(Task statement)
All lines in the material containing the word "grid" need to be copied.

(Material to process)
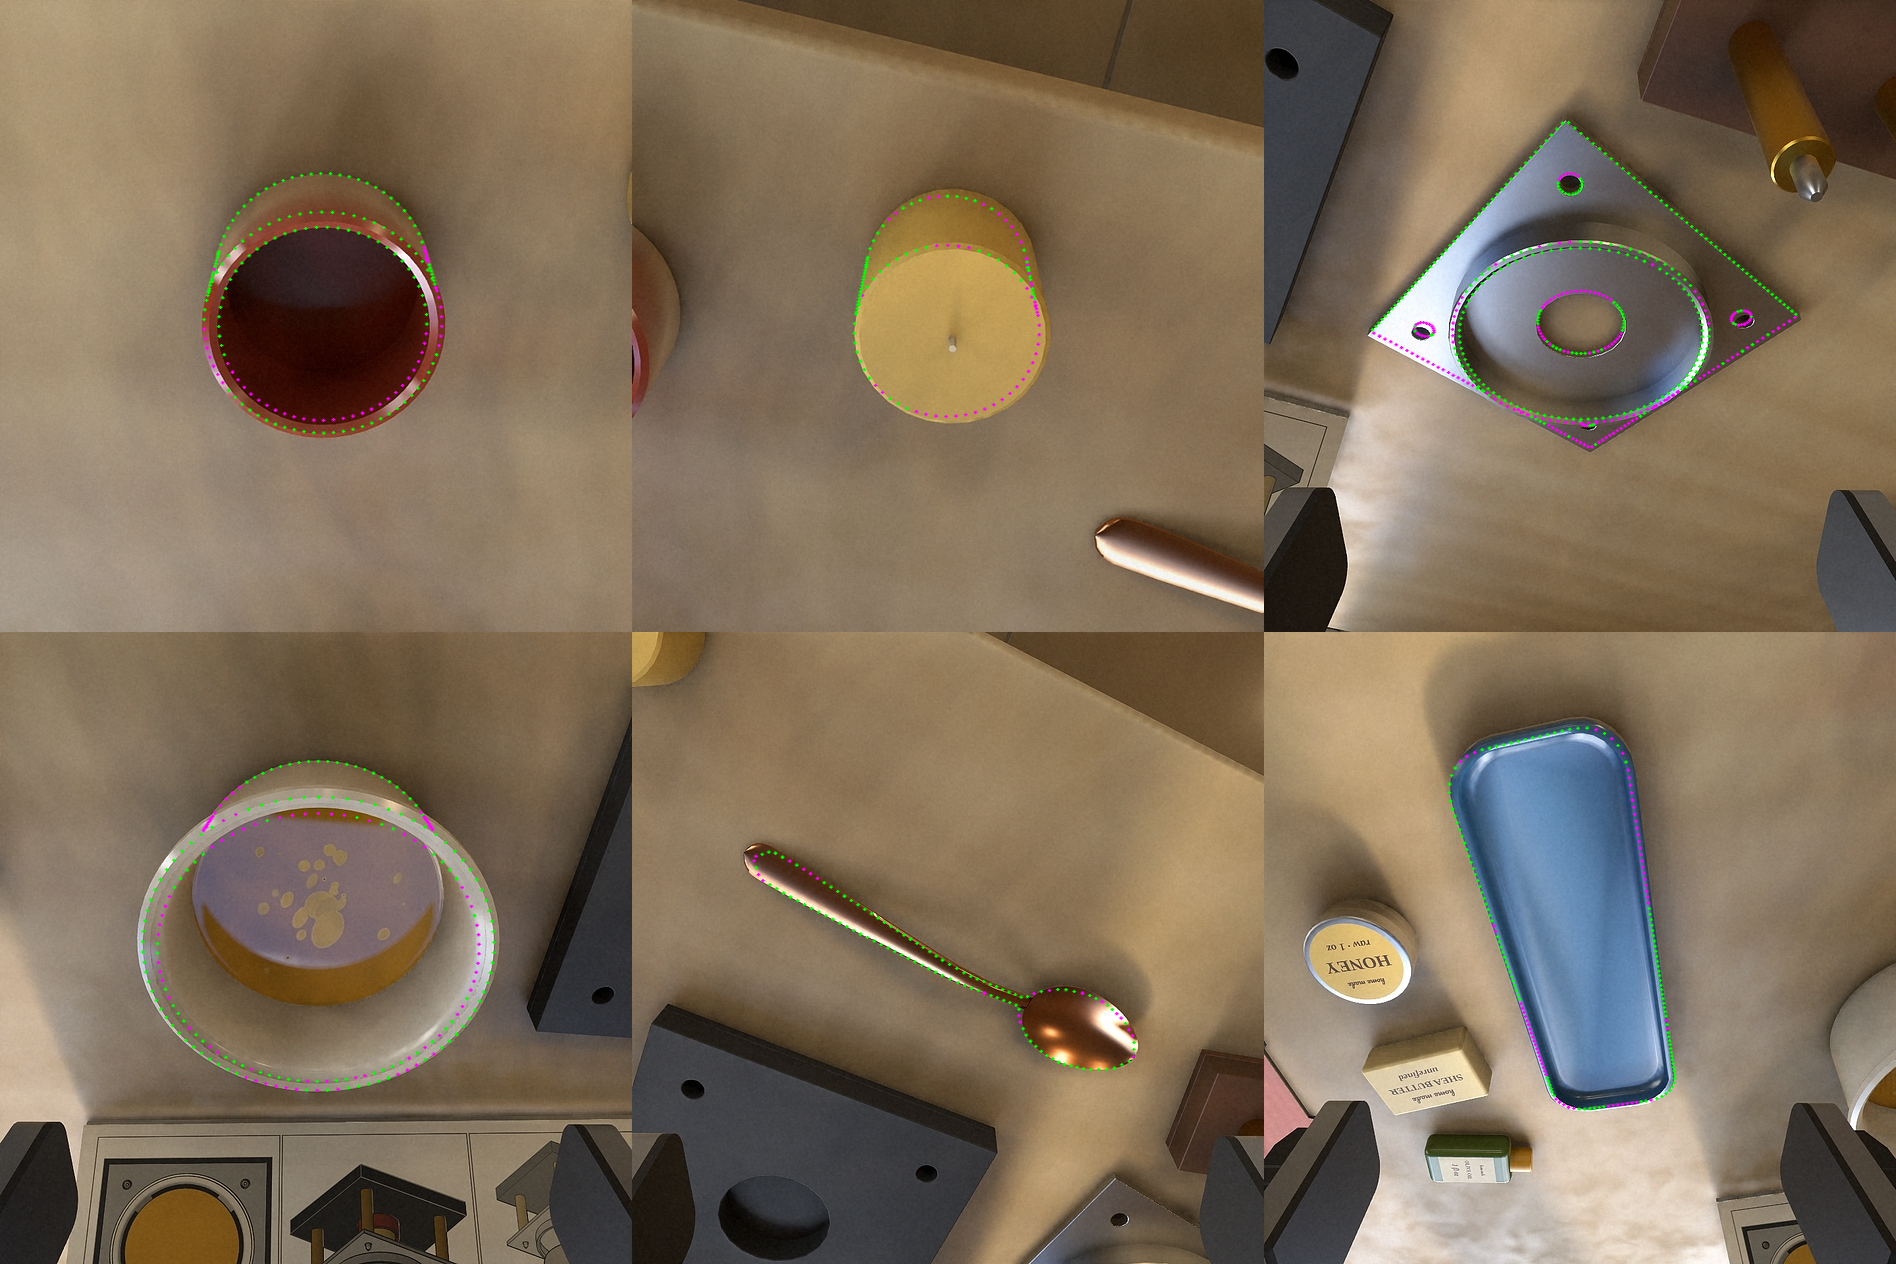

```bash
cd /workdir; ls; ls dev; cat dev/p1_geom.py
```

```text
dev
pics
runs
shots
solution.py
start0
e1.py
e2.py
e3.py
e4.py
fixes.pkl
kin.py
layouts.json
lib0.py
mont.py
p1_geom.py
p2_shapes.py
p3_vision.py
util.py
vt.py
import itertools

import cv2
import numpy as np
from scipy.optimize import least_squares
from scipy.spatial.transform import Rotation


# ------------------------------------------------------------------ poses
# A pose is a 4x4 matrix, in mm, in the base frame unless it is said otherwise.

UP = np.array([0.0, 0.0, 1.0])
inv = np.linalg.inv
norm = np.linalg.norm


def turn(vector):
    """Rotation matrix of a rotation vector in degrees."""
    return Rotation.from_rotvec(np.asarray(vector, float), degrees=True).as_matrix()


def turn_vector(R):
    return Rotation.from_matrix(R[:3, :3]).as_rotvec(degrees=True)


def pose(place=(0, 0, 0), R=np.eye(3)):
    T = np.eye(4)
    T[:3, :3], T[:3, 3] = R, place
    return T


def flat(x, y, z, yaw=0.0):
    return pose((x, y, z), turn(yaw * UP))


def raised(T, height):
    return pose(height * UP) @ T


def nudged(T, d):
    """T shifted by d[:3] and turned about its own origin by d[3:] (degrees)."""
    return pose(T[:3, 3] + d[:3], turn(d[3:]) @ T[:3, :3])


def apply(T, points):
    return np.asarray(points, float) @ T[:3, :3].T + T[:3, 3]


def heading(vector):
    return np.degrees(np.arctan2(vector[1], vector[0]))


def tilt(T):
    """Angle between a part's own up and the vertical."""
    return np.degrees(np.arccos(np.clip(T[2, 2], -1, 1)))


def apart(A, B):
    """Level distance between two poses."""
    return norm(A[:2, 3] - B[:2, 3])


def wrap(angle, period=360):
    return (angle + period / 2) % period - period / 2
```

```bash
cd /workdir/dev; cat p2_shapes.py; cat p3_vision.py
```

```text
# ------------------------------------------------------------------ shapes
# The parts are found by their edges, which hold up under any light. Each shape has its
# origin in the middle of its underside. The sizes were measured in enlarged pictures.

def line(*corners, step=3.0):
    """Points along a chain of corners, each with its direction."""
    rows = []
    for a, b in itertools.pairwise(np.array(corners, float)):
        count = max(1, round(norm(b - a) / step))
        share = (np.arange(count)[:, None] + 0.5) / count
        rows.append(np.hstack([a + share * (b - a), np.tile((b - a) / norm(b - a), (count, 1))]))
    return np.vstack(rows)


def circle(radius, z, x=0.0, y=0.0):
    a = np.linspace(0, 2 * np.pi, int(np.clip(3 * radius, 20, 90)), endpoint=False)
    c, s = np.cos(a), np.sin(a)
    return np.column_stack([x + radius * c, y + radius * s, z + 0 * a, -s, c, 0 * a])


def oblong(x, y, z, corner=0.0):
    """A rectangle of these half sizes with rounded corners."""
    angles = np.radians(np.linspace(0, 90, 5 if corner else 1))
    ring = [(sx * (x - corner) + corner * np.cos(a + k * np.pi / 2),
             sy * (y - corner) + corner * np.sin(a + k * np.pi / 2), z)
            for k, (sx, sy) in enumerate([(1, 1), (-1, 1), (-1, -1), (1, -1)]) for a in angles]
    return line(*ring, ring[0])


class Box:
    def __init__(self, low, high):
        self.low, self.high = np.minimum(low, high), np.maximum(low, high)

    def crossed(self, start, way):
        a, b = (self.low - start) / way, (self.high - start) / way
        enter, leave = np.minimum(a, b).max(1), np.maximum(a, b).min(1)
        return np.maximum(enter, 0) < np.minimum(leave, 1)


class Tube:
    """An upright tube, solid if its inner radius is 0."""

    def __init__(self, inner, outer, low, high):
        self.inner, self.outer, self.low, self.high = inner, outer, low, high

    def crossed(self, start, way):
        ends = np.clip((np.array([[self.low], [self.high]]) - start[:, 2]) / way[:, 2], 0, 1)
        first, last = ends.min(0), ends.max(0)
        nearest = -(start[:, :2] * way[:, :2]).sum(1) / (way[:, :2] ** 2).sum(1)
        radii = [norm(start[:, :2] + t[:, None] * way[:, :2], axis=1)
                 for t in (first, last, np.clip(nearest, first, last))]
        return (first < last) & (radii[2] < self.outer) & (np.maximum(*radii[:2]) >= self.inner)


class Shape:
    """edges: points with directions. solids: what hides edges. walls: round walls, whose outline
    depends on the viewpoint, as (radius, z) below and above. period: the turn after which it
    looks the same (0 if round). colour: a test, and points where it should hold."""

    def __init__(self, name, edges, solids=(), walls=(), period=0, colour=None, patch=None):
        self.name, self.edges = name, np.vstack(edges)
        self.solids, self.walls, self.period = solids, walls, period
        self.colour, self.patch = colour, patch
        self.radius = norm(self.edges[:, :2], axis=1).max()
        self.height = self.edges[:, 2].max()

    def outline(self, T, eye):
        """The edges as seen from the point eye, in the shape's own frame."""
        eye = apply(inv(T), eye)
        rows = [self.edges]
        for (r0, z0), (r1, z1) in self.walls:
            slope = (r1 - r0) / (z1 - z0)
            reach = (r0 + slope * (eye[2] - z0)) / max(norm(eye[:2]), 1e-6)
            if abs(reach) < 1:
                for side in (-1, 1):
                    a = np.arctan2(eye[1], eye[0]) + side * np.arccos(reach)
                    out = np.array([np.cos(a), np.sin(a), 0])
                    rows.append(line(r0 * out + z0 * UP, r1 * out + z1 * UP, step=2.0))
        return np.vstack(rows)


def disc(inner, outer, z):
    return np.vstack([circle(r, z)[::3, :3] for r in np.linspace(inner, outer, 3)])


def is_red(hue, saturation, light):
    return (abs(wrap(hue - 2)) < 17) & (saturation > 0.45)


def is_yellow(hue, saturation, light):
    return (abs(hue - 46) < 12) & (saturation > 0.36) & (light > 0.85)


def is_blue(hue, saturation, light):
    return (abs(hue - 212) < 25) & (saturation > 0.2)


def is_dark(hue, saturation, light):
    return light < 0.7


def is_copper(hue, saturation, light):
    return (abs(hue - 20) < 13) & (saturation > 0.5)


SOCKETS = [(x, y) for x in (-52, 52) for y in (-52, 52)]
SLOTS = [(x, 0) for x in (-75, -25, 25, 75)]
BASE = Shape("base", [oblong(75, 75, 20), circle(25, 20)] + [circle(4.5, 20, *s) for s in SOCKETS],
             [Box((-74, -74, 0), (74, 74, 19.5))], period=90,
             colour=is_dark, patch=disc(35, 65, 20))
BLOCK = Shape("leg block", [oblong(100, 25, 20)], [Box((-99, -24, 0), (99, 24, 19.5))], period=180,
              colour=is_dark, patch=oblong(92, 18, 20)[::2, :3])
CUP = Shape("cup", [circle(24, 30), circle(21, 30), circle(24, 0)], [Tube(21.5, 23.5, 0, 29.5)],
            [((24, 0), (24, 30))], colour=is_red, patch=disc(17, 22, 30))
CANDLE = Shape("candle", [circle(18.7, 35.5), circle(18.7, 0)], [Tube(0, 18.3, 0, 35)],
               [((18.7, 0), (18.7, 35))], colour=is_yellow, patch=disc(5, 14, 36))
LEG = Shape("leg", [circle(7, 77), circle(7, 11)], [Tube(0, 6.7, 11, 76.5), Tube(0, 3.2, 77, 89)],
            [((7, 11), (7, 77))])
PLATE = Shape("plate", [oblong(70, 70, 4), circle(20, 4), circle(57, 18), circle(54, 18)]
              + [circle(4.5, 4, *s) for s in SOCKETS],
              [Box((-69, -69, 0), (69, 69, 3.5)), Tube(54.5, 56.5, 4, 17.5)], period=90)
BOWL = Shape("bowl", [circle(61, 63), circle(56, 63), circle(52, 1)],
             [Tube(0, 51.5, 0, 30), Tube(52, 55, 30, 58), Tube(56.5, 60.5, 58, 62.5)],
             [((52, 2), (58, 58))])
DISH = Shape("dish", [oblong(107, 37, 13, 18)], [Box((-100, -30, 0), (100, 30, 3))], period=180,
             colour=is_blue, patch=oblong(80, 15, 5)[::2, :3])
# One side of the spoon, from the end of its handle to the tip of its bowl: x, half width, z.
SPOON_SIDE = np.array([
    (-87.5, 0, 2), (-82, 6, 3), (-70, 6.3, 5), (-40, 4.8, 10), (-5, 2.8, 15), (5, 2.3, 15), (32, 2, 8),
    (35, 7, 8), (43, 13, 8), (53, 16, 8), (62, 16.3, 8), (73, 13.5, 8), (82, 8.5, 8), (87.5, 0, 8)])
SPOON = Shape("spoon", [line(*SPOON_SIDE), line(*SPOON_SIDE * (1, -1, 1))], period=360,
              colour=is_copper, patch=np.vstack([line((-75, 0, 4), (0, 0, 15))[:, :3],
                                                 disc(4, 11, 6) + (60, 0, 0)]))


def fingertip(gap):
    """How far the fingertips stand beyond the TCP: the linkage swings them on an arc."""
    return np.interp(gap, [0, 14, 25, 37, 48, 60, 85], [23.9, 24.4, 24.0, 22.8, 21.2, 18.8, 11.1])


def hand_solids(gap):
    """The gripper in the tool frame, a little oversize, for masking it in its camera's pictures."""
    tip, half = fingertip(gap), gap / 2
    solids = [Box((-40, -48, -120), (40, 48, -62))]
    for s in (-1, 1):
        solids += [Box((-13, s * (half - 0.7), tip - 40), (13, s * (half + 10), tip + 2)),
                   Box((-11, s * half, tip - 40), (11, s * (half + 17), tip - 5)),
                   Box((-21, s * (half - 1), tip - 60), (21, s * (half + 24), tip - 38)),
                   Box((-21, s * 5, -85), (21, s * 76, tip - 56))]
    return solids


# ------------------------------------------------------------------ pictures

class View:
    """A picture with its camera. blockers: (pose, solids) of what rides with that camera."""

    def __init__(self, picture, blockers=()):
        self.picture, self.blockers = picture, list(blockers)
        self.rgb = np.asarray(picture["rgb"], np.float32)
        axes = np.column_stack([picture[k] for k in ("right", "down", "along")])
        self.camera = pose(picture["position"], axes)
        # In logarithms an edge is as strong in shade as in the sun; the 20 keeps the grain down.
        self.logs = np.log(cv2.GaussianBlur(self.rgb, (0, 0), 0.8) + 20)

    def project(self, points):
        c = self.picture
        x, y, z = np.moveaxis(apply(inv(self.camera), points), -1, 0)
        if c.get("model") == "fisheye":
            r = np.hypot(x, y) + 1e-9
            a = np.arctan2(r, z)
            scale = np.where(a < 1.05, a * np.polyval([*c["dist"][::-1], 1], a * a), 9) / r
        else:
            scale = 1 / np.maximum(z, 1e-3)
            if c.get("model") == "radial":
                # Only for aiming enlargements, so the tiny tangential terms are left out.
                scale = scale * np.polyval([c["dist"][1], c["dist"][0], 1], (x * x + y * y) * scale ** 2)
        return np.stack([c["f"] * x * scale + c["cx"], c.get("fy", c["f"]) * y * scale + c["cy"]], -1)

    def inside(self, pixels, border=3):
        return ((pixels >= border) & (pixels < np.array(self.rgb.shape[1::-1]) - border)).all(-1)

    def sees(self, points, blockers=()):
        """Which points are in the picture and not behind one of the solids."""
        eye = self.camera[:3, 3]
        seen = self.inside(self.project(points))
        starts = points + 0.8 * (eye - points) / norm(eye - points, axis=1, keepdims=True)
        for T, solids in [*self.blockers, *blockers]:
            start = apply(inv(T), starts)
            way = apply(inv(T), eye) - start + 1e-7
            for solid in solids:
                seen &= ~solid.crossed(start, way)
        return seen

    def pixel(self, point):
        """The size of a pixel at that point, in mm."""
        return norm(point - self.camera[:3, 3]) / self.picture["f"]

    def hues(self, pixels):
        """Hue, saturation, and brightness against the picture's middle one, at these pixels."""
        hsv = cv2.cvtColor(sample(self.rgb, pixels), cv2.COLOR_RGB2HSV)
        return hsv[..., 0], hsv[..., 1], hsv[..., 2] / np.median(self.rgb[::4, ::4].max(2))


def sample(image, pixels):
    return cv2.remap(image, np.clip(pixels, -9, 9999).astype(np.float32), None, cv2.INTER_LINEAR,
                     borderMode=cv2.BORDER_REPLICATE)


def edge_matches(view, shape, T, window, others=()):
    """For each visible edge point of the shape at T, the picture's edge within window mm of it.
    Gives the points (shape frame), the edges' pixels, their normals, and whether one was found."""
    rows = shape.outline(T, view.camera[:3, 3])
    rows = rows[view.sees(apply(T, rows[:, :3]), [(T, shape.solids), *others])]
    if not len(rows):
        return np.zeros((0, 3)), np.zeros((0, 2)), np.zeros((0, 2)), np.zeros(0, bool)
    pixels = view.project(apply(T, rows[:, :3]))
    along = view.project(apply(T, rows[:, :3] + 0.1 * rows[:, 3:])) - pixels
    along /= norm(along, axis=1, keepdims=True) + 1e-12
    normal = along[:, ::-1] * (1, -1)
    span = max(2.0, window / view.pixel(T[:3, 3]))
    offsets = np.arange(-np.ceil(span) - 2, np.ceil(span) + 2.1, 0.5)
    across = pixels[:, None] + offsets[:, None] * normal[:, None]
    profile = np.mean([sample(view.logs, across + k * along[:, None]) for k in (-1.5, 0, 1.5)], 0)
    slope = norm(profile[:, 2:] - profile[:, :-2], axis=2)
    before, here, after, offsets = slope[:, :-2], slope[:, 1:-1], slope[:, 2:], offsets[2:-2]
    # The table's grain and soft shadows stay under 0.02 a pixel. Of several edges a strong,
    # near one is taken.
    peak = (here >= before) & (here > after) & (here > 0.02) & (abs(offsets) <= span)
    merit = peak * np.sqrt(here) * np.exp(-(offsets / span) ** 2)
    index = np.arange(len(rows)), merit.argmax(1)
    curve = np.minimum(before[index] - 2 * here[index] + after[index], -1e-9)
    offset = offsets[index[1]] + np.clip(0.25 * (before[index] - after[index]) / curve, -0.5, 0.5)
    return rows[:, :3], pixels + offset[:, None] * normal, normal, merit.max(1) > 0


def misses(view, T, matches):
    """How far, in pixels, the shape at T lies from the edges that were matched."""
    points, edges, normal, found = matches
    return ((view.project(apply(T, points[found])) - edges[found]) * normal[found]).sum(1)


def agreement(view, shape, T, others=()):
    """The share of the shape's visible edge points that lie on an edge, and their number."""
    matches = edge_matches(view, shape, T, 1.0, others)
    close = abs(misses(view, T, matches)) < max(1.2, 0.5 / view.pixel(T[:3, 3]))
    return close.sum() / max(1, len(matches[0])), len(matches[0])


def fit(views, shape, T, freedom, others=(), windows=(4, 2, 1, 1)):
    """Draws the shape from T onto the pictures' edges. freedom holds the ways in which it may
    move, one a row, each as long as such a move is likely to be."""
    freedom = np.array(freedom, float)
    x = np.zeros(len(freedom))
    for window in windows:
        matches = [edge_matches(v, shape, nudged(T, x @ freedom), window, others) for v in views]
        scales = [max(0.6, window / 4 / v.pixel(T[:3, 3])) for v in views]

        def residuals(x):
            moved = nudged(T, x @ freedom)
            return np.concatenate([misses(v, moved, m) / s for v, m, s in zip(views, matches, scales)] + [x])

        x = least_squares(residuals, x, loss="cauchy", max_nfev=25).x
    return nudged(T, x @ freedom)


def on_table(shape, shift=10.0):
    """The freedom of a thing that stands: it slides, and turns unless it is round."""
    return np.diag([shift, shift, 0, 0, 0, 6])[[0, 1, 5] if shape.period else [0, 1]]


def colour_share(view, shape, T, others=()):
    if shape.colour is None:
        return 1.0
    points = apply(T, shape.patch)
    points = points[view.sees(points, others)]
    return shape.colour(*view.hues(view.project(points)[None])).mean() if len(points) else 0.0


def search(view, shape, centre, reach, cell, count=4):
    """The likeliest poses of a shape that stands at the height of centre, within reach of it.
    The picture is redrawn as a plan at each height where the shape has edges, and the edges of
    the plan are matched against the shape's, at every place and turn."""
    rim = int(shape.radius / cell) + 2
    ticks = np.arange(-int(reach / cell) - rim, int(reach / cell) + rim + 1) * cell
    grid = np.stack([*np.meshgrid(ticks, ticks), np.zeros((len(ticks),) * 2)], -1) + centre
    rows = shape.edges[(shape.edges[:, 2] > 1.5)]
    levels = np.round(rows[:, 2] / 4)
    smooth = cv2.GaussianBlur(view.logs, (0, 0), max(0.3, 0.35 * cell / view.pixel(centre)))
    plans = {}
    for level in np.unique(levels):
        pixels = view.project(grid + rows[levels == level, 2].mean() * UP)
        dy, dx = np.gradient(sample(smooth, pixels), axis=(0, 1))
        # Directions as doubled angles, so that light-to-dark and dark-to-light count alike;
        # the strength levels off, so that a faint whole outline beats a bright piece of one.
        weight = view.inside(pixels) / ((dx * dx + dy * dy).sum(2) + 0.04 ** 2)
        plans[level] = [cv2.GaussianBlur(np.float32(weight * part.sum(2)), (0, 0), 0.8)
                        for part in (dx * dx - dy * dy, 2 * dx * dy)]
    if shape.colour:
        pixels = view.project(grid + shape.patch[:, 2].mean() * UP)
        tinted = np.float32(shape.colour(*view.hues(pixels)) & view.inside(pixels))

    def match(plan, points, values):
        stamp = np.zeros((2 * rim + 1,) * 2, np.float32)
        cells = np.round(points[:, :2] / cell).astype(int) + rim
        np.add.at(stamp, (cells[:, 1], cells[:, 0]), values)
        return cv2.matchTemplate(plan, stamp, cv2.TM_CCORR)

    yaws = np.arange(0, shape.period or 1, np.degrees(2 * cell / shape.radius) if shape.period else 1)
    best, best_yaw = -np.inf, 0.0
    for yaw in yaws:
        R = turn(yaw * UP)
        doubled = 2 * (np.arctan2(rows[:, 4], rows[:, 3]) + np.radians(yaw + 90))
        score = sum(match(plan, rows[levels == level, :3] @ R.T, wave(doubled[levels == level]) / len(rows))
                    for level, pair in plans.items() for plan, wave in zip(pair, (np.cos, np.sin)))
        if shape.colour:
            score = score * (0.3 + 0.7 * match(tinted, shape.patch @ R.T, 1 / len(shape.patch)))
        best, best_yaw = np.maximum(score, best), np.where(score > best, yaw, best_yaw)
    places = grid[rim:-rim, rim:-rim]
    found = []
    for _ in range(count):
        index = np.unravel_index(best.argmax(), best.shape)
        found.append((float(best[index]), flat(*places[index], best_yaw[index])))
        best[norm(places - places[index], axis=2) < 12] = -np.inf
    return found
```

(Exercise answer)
    grid = np.stack([*np.meshgrid(ticks, ticks), np.zeros((len(ticks),) * 2)], -1) + centre
        pixels = view.project(grid + rows[levels == level, 2].mean() * UP)
        pixels = view.project(grid + shape.patch[:, 2].mean() * UP)
    places = grid[rim:-rim, rim:-rim]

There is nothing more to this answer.